Last registered on September 09, 2019

Pre-Trial

Trial Information

General Information

Title
Pre-Analysis Plan for A Public Goods Game in Urban Uganda
RCT ID
AEARCTR-0004616
Initial registration date
August 23, 2019

Initial registration date is when the trial was registered.

It corresponds to when the registration was submitted to the Registry to be reviewed for publication.

First published
September 09, 2019, 9:59 AM EDT

First published corresponds to when the trial was first made public on the Registry after being reviewed.

Locations

Region

Primary Investigator

Affiliation
UEA

Other Primary Investigator(s)

PI Affiliation
UEA

Additional Trial Information

Status
In development
Start date
2019-09-02
End date
2019-10-25
Secondary IDs
Abstract
Previous research has shown randomising the language of public goods games leads to significantly different contribution levels for bilingual subjects. However, the mechanism is not well understood. In the first paper described here we will measure norms and expectations, testing each as candidate mechanisms. Do bilingual people contribute more in one language because they feel they should, expect others to do so, or have internalised certain behaviours? This has direct relevance for bilingual subjects (the majority of the world) as well as shedding light on the importance of frames for revealed preferences. In addition to testing mechanisms, this experiment will act as a robustness check on Clist & Verschoor (2017, JDE), by examining the same question in a new (urban) setting.

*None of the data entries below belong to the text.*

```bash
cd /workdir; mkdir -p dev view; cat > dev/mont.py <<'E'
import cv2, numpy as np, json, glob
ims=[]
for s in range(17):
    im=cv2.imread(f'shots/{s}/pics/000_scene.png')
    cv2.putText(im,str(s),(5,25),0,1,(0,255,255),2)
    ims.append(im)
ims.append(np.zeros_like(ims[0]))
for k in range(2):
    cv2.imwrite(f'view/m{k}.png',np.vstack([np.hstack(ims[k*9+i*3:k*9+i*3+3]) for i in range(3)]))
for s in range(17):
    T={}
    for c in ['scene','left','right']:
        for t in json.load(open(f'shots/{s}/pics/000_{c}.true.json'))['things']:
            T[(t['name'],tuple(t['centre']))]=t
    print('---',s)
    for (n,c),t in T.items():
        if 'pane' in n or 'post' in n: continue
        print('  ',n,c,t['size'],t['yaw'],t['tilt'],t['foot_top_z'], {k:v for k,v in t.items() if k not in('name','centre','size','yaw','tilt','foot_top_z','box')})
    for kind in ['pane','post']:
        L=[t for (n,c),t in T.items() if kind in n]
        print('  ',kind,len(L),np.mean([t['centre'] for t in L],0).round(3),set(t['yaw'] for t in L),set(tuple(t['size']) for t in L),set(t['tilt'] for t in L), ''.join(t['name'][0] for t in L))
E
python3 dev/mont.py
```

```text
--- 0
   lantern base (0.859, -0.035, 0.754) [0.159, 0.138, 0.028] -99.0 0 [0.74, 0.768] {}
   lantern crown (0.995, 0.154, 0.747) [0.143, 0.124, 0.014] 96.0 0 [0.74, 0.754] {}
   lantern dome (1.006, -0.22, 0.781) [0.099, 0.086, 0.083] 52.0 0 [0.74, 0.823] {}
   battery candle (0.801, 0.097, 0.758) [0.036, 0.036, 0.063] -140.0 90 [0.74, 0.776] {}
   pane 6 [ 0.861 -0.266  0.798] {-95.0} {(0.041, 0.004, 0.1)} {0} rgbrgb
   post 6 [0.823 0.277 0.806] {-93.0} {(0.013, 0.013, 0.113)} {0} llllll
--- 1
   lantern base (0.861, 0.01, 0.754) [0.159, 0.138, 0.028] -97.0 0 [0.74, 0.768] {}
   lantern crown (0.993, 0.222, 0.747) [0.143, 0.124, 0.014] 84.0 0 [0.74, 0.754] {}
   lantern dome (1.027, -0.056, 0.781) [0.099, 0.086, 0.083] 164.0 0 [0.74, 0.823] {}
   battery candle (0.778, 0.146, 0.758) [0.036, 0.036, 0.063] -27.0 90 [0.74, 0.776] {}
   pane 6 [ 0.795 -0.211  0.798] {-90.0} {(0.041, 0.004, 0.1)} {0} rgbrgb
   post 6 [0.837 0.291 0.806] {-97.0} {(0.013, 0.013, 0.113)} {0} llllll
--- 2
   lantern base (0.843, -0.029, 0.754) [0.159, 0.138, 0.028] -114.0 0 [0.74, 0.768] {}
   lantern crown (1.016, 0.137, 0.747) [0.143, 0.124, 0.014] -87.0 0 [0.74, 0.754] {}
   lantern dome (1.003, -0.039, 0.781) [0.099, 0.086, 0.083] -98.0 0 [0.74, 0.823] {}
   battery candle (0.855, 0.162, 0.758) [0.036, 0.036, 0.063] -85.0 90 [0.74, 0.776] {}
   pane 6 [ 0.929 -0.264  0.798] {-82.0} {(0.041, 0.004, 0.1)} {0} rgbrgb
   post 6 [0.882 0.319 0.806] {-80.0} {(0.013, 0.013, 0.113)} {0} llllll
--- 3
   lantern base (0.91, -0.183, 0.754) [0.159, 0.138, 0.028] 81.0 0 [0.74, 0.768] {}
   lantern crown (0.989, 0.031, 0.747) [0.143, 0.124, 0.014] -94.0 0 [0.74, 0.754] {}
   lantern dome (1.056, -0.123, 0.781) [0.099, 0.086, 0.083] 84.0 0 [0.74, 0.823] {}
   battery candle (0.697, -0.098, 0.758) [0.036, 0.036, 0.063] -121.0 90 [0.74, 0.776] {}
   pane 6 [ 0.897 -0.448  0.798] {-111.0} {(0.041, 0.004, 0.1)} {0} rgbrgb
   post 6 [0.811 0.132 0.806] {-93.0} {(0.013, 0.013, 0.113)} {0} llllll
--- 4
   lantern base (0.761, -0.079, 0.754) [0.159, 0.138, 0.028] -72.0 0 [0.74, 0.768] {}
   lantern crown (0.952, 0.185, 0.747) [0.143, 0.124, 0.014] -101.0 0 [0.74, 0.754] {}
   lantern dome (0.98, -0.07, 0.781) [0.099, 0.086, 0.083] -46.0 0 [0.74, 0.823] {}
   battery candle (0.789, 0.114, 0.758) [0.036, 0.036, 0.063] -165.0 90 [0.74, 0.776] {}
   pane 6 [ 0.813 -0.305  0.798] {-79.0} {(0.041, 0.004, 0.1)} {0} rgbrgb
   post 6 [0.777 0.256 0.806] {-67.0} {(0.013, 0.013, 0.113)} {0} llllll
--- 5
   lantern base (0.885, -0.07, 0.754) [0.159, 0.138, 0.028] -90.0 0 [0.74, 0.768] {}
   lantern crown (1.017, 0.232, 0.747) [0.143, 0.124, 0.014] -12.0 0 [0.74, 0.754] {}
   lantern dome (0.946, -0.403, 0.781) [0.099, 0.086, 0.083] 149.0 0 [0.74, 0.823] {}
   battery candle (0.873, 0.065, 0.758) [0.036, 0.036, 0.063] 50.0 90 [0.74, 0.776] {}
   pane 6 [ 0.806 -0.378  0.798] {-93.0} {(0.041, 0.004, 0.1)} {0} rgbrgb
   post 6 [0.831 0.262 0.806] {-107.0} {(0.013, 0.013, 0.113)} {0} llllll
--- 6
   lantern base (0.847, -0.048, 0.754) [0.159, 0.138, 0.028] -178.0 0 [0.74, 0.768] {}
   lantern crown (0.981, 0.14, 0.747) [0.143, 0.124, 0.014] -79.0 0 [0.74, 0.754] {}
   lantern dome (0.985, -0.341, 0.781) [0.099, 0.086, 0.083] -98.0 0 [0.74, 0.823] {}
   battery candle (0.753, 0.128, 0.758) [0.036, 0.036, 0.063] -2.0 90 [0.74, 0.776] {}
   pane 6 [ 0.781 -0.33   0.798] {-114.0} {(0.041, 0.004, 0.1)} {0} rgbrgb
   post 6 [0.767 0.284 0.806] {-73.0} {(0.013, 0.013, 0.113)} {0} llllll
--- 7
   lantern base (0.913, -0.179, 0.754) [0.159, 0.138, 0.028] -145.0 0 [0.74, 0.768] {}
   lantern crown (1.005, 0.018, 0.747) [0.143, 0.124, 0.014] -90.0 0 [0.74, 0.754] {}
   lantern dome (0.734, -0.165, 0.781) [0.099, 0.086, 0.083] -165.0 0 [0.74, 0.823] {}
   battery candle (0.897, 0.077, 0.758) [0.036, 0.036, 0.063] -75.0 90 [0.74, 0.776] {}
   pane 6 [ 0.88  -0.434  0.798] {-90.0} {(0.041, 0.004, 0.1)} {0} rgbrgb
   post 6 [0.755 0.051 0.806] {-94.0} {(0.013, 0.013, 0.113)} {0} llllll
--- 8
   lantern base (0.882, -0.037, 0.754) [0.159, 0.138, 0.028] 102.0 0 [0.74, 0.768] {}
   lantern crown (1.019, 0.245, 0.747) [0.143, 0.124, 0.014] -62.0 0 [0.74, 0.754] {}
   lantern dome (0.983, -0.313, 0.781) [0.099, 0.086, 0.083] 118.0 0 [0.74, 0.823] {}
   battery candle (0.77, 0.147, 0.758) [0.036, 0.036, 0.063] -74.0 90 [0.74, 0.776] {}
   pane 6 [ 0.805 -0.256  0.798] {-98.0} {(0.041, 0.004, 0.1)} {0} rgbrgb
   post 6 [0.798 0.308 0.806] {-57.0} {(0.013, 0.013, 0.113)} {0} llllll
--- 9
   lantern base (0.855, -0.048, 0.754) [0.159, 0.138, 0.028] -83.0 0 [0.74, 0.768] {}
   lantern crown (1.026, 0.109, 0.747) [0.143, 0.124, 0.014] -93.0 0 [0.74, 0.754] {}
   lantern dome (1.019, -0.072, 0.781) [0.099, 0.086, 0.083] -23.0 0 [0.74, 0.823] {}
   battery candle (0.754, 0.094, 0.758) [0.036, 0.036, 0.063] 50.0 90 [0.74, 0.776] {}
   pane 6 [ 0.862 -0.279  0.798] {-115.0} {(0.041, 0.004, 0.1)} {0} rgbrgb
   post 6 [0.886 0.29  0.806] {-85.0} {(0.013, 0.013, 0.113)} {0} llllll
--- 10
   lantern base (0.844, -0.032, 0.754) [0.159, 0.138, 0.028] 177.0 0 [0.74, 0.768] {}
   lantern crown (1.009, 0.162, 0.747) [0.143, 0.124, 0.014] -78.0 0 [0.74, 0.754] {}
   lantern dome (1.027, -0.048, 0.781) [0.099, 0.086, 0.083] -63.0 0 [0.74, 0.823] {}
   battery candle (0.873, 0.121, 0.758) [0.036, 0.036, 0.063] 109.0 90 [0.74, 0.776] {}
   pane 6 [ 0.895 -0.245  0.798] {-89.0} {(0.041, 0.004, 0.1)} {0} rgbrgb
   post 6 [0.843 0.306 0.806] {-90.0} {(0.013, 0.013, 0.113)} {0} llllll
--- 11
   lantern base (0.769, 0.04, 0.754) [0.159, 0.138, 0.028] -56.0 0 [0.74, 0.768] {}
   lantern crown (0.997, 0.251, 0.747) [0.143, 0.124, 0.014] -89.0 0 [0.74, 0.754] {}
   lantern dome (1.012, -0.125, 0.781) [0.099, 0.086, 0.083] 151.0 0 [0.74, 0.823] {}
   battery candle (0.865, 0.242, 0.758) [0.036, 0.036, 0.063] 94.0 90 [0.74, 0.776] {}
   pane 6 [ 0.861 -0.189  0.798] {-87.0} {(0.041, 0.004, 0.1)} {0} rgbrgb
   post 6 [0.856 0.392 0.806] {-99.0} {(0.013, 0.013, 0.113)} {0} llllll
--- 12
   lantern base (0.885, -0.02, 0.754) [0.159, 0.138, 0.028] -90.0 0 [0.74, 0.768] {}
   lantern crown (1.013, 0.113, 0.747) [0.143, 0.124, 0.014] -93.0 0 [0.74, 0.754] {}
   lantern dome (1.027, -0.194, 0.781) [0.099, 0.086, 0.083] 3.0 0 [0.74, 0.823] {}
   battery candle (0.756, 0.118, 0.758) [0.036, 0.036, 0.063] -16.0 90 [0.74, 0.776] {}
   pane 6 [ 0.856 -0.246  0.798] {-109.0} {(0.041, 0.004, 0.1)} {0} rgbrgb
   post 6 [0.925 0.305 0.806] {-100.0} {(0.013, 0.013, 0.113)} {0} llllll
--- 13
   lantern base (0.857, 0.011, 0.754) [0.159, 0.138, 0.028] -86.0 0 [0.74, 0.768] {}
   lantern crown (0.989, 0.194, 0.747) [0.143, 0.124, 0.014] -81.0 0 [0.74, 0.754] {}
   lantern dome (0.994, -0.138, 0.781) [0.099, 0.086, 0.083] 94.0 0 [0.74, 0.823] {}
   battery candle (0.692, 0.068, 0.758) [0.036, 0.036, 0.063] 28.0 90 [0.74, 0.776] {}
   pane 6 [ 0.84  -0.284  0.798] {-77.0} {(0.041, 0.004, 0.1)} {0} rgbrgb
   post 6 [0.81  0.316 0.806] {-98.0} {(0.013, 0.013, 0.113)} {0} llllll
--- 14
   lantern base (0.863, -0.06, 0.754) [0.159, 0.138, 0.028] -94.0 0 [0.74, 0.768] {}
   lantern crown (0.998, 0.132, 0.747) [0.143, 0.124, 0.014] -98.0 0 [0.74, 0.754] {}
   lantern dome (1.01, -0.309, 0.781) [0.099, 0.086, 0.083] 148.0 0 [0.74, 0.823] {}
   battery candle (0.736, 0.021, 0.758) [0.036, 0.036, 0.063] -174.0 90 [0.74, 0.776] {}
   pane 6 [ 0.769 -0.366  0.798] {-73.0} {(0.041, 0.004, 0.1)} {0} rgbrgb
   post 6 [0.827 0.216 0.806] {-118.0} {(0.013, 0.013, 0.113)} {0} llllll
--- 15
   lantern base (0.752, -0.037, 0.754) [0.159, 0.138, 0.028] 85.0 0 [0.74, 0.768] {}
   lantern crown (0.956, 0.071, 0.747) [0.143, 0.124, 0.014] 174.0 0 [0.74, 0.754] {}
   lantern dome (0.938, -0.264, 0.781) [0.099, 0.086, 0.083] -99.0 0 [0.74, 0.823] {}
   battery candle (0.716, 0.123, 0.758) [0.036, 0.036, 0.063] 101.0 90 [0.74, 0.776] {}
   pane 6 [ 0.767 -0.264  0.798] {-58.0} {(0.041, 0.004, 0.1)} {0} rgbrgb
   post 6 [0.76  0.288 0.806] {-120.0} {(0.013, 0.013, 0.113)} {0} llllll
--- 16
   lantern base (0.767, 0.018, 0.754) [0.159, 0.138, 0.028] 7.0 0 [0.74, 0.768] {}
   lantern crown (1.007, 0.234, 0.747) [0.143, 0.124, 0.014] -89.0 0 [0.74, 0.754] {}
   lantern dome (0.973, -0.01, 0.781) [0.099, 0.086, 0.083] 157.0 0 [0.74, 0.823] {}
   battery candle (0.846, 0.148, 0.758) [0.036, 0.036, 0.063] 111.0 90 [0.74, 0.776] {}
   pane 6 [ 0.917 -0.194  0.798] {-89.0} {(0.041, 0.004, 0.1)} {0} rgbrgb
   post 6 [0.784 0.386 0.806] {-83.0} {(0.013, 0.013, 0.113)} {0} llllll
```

In a second paper, we will examine the role of place in determining norms and expectations. Our experiment will be conducted in Kampala, amongst people with an ethnic or cultural link to a more rural eastern part of Uganda (Bugishu). All subjects will then have at least two geographical references. We will measure norms and expectations for our Kampala-based subject pool regarding behaviour in both Kampala and Bugishu. For norms this will make use of a novel hypothetical design. This will allow us to examine how internal migration, and the associated places, affect norms and expectations of cooperative behaviour.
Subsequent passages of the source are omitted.